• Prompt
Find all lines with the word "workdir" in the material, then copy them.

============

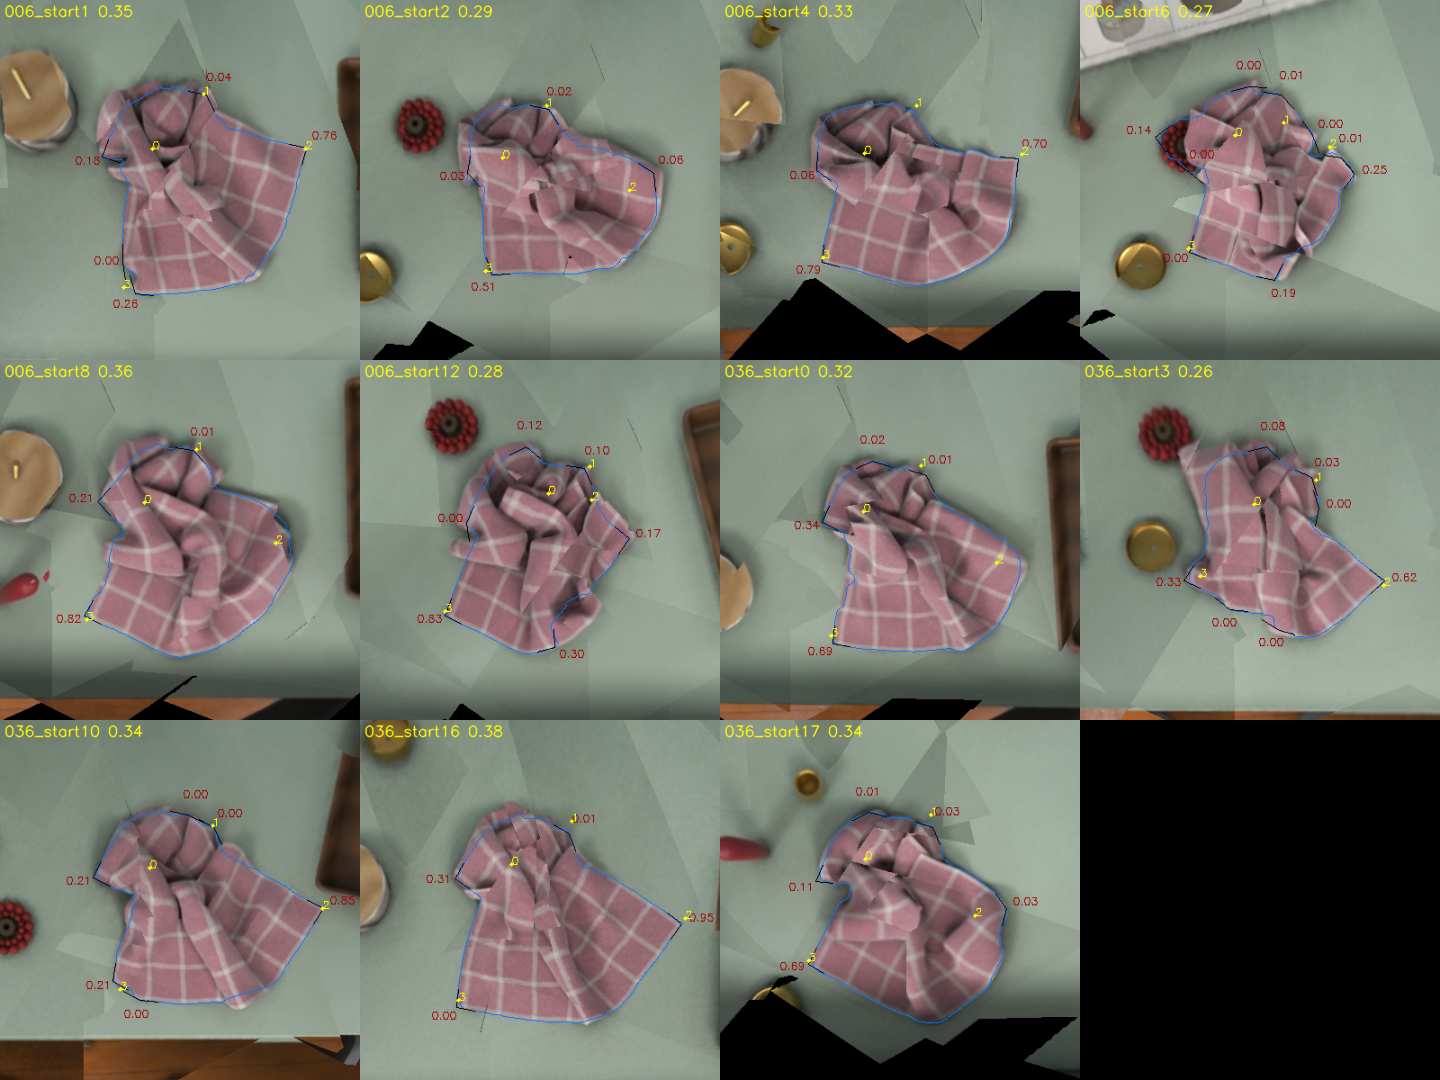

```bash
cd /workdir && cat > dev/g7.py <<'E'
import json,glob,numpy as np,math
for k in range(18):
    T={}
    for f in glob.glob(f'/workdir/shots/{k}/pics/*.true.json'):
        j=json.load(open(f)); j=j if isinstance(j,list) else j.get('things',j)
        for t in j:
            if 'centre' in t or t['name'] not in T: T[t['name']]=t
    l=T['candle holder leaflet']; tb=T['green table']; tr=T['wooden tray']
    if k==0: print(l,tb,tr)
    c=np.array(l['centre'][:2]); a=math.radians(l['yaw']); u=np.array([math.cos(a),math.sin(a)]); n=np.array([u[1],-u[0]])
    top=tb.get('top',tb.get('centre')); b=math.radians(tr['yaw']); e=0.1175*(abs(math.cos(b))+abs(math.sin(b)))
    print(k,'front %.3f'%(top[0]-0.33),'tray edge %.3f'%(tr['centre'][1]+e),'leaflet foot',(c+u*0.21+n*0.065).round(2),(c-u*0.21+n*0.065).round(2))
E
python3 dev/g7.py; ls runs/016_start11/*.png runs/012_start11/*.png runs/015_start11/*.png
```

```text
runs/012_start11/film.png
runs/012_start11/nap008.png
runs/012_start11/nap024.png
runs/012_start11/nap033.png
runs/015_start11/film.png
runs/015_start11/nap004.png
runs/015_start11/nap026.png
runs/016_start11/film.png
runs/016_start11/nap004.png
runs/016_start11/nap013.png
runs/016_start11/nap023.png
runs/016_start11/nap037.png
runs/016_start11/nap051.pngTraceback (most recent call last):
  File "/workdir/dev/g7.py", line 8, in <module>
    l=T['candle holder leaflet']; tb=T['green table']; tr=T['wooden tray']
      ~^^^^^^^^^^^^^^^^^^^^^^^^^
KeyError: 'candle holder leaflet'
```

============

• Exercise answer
cd /workdir && cat > dev/g7.py <<'E'
    for f in glob.glob(f'/workdir/shots/{k}/pics/*.true.json'):
  File "/workdir/dev/g7.py", line 8, in <module>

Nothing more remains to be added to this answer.